Post Incarceration Syndrome Meaning, Symptoms, Therapy, Treatment

Post Incarceration Syndrome Meaning, Symptoms, Therapy, Treatment

The carceral atmosphere is intrinsically harmful to mental health since it isolates inmates from society and takes away their sense of meaning and purpose in life. On top of that, the terrible conditions that are typical in prisons and jails, including overcrowding, exposure to routine acts of violence, and being held in solitary confinement, possess further harmful impacts. Many inmates experience mental health problems even after their sentences have been completed, and some have even been diagnosed with “Post-Incarceration Syndrome,” a condition comparable to post-traumatic stress disorder.

When someone is incarcerated, they eventually become accustomed to the conditions, regardless of how destructive or abusive they can be at times. An individual starts to feel the effects of the circumstances and feels as though they have nowhere else to turn. Post-Incarceration depression, anxiety, and stress can occur if a person has these symptoms during or after incarceration.

Post Incarceration Syndrome Meaning, Symptoms, Therapy, Treatment

Post Incarceration Syndrome Meaning

People who are jailed or recently released from prison suffer from the post-incarceration syndrome. Every person who has ever been incarcerated runs the risk of developing this condition; however, those who have been subjected to traumatic experiences while serving their time in prison are possibly more likely to acquire the syndrome and more severely experience its symptoms. For instance, those who were subjected to institutional abuse or forced into solitary confinement in jail are more likely to suffer from the extreme mental and emotional distress that is frequently linked to the post-incarceration syndrome.

This syndrome is defined as: 

A group of signs and symptoms seen in people who are currently jailed and people who have recently been released from prison brought on by extended incarceration in hostile environments with few possibilities for job training, counseling, and tutoring.

Post Incarceration Syndrome Symptoms

One indication of this syndrome is the institutionalized personality traits brought on by living in a totalitarian environment that forbids defying authority, accepting forbidden actions in life, eliminating the freedom of the individual to make decisions, and forcibly changing the way of life of the individual.
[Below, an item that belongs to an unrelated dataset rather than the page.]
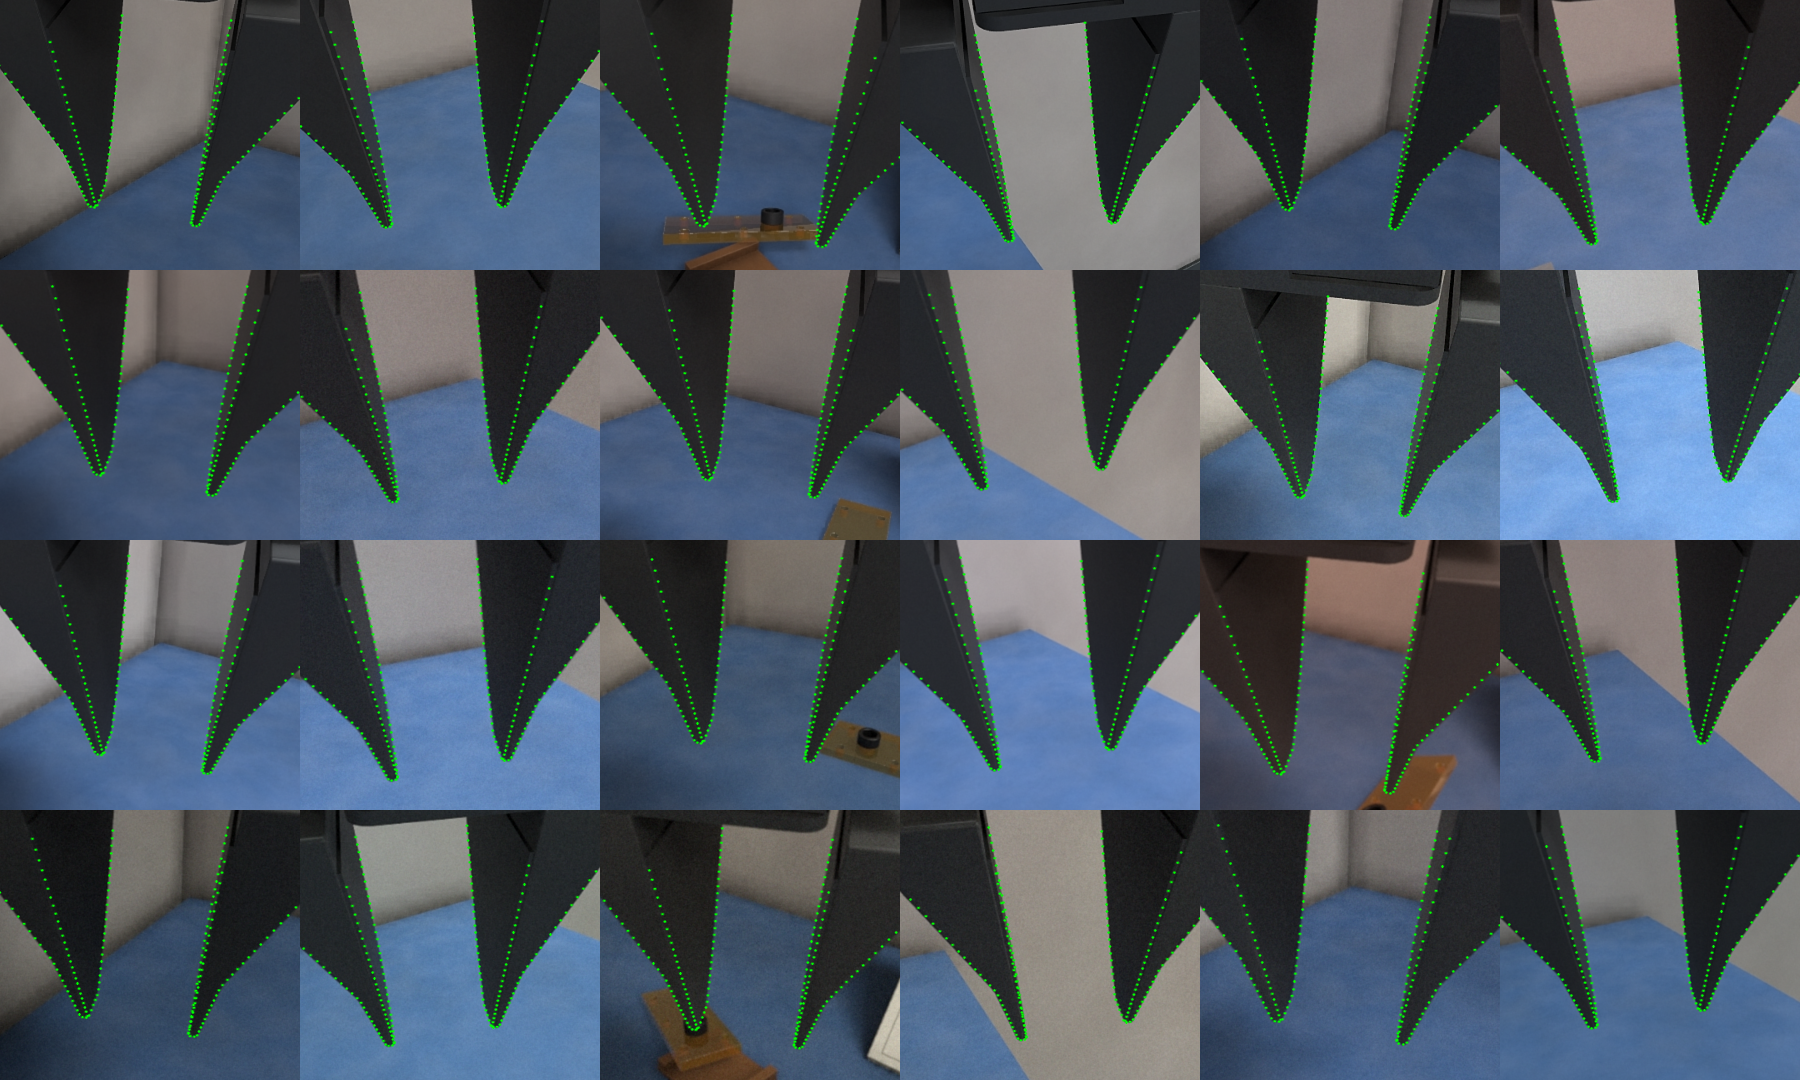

Another sign of post-incarceration syndrome is post-traumatic stress disorder, which is caused by the awful experiences that occurred before jail as well as the abuses that occurred while confinement. The development of antisocial personality traits while incarceration as a mental defense mechanism also manifests as a symptom. Additionally, as a result of the prolonged confinement, the individual may acquire the social-sensory deprivation syndrome; as a consequence, they may become isolated and lose their memory. 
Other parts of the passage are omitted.